Before long, however, he was hired to coach weightlifting at an Olympic training center in Peoria. While there, he also became the first-ever strength and conditioning coach at Bradley University after boldly promoting himself and his talents to then-men’s basketball coach Jim Molinari.

During Gattone’s four years in Peoria, he ran four national weightlifting events. And, thanks to his connection to the Olympics, he seized a 1995 offer from the Atlanta Olympic Committee to manage the weightlifting events at the 1996 games.

“I became a sports administrator for two years,” he told the NIU students. “It was an amazing opportunity for me.”

Later, back home in Illinois after the games ended, Gattone met with administrators of the Chicago YMCA with a proposal to create and operate a strength and conditioning program in its facilities. They said “yes,” but after 18 months and frustrated with the direction his project was taking, he left.

Other opportunities presented themselves at a tennis club, where he was hired to provide sports performance, and with the Chicago Bulls, where he became the second assistant strength coach.

Pocketing only $22,000 each year, and receiving no health insurance, his long days continued as he booked personal training “side hustles” in people’s basements. “I did that for four years,” he said. “It was the most amazing learning experience of my life.”

In the years since then, he coached Tara Nott to her 2000 Olympic gold medal for weightlifting.

He moved to Colorado to serve as manager of Coaching Programs for the U.S. Olympic Committee. He worked at Sayre Park Weightlifting Club in Chicago. He’s opened and closed a gym of his own.

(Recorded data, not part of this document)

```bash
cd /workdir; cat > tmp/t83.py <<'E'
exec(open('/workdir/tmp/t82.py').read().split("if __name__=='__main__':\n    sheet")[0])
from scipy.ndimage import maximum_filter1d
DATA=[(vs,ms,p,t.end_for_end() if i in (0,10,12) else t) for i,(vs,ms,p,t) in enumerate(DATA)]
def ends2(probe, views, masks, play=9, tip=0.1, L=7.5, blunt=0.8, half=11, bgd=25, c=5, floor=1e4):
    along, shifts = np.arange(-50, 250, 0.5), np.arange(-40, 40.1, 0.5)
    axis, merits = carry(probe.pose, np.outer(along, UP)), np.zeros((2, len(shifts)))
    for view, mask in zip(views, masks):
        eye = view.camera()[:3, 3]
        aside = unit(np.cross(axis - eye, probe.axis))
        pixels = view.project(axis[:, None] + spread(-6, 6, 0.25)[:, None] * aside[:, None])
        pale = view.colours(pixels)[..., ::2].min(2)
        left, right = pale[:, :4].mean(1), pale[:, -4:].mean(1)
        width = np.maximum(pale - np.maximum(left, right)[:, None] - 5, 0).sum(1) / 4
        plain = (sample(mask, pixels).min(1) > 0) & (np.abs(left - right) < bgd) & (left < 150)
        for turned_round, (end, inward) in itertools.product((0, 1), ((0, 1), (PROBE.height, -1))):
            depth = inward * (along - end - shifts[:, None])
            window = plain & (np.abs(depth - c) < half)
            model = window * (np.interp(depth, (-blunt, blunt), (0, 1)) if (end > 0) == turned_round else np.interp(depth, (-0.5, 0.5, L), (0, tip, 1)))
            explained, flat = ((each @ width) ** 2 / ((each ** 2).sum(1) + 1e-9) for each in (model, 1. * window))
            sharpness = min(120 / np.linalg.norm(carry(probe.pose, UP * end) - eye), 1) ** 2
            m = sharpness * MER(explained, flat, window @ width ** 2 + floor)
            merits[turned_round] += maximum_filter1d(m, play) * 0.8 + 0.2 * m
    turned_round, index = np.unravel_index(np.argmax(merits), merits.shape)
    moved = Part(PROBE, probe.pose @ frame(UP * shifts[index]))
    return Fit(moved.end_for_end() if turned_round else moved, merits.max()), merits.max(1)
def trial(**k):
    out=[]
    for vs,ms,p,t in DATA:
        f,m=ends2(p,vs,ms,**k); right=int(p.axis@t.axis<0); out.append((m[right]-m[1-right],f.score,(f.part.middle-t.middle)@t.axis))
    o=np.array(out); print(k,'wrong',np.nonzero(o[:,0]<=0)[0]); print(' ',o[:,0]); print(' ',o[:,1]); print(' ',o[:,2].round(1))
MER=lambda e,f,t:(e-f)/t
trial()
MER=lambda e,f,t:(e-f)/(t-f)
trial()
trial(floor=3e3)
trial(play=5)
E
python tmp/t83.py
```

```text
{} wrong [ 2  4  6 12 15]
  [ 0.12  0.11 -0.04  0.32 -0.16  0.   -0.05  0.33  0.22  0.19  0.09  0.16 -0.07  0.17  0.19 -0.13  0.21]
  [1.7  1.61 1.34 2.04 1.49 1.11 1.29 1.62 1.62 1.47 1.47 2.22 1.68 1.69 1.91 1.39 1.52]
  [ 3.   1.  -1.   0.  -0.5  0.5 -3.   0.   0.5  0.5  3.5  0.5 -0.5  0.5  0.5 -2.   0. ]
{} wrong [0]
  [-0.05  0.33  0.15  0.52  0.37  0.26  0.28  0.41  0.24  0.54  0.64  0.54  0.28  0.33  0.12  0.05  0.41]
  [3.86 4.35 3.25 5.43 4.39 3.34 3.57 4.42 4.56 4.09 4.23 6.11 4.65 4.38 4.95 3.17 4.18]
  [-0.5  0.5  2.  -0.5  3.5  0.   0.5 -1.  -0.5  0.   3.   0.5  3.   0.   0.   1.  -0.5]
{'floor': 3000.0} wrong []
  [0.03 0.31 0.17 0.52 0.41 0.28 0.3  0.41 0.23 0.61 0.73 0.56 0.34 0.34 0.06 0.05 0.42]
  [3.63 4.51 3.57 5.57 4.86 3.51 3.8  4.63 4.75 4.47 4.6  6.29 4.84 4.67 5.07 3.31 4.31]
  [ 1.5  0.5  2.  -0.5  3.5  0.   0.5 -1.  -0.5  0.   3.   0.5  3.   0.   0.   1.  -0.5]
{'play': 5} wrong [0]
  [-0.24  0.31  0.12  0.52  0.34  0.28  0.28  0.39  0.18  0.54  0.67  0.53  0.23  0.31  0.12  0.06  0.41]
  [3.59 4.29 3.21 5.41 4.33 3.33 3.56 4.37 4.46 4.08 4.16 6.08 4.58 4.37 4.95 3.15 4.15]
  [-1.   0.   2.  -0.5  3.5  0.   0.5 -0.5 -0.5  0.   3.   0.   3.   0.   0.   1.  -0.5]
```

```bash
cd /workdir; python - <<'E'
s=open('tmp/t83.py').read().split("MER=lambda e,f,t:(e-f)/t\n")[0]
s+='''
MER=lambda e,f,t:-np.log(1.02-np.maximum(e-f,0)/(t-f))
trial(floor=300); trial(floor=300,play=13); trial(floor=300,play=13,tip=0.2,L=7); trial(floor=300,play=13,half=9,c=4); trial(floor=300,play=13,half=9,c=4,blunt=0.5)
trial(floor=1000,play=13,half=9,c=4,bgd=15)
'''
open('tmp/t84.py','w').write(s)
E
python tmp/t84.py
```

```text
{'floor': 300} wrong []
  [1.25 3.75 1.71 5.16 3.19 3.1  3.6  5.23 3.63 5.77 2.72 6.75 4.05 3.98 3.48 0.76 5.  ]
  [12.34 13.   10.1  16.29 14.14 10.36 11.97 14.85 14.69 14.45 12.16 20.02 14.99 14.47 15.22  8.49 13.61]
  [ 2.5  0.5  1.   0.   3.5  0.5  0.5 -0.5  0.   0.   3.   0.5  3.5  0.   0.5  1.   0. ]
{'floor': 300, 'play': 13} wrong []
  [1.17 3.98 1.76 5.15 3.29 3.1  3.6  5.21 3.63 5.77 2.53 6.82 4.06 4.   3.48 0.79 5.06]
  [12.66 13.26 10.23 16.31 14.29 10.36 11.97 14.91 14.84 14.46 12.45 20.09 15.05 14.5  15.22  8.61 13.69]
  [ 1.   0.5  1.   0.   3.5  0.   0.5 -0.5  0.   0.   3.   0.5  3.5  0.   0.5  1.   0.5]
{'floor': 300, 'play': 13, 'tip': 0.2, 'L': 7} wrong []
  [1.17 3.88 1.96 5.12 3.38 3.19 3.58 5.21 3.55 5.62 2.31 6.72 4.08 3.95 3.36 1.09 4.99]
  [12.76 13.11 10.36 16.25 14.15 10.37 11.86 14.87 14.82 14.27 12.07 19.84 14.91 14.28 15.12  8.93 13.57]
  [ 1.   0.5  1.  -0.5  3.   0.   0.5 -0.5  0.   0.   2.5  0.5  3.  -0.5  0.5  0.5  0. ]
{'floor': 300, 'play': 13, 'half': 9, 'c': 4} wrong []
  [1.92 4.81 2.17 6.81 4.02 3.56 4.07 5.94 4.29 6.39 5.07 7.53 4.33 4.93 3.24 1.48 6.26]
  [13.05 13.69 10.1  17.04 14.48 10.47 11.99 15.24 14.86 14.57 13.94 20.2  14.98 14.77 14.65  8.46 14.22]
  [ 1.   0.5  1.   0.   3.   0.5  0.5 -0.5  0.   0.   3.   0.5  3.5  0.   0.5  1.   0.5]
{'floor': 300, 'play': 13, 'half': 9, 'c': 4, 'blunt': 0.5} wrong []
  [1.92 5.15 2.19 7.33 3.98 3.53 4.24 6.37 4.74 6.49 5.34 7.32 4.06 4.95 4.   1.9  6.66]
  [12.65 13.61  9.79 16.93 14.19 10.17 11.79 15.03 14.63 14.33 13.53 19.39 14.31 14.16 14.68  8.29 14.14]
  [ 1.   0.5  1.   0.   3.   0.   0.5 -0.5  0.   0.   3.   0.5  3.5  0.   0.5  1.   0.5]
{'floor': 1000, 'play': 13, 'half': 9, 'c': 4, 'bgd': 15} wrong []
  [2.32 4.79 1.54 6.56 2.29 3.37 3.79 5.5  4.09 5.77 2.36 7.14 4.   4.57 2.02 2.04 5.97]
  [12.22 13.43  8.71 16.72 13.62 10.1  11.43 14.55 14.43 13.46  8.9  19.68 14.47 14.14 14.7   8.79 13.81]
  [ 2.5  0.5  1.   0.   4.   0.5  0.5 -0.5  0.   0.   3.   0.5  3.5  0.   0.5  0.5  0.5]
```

He’s taught at Lake County College.

Gattone eventually spent seven years employed by Gatorade in marketing, which helped to greatly inflate his Rolodex with countless phone numbers to call when he needs professional references.

“When you want a job, your connections are going to be incredibly important,” Gattone advised the young Huskies. “Once I put in my résumé, I put on a full-court press.”

Two years ago, he returned to USA Weightlifting and took on his current role last April. He’s also serving as president of the Forza Olympic Weightlifting Club at A3 Performance in Chicago.

“I’ve taken a lot of twists and turns to get to the pinnacle,” he said. “It’s been a pretty crazy path to get here.”